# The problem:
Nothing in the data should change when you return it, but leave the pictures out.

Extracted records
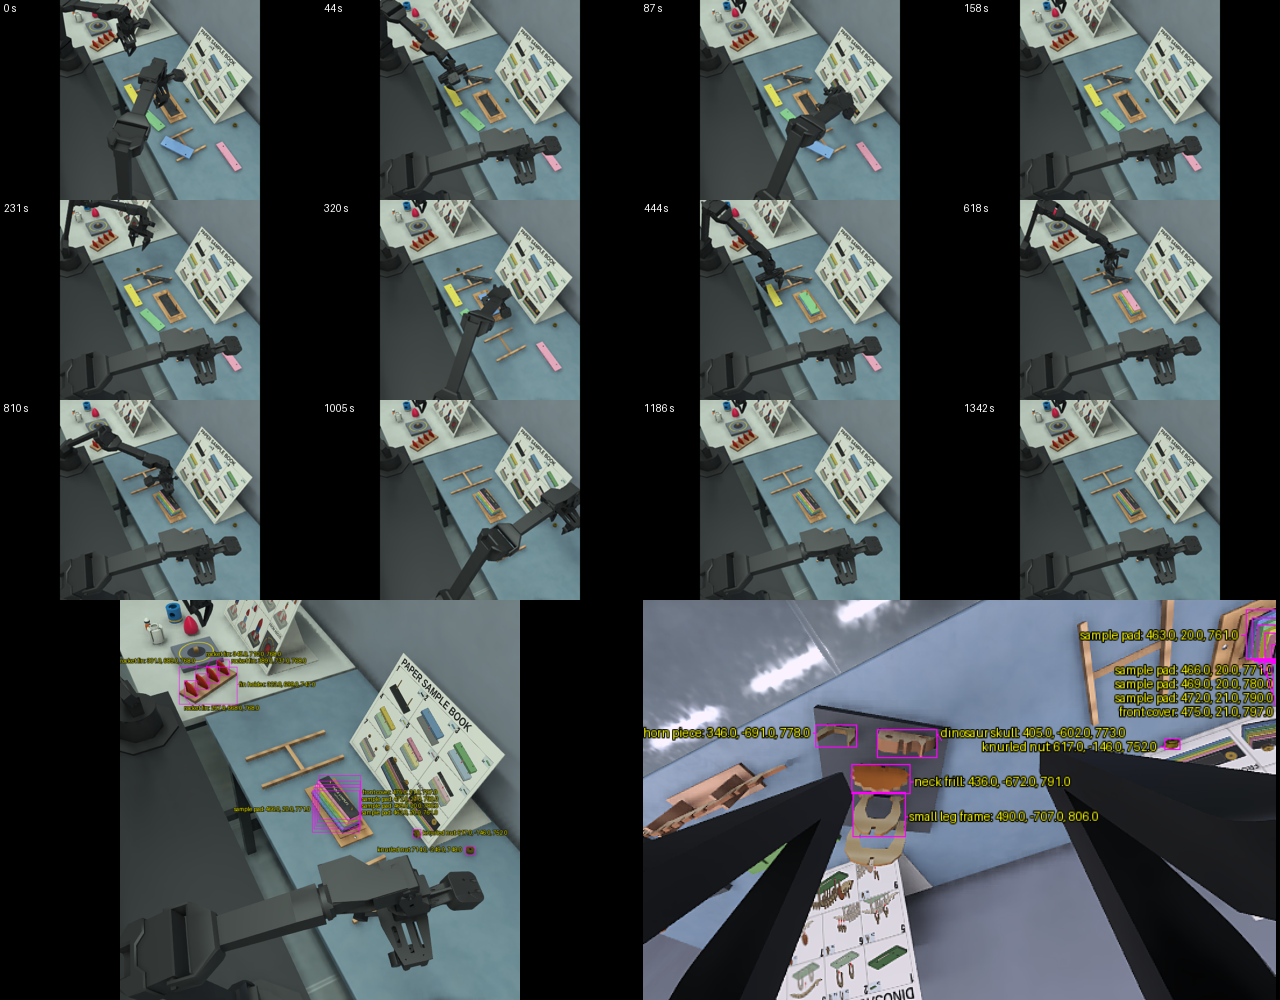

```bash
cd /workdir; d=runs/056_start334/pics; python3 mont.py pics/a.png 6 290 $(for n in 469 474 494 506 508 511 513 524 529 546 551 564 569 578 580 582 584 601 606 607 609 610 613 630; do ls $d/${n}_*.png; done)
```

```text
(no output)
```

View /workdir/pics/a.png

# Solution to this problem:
```bash
cd /workdir; d=runs/056_start334/pics; python3 mont.py pics/a.png 6 290 $(for n in 469 474 494 506 508 511 513 524 529 546 551 564 569 578 580 582 584 601 606 607 609 610 613 630; do ls $d/${n}_*.png; done)
```

```text
(no output)
```

View /workdir/pics/a.png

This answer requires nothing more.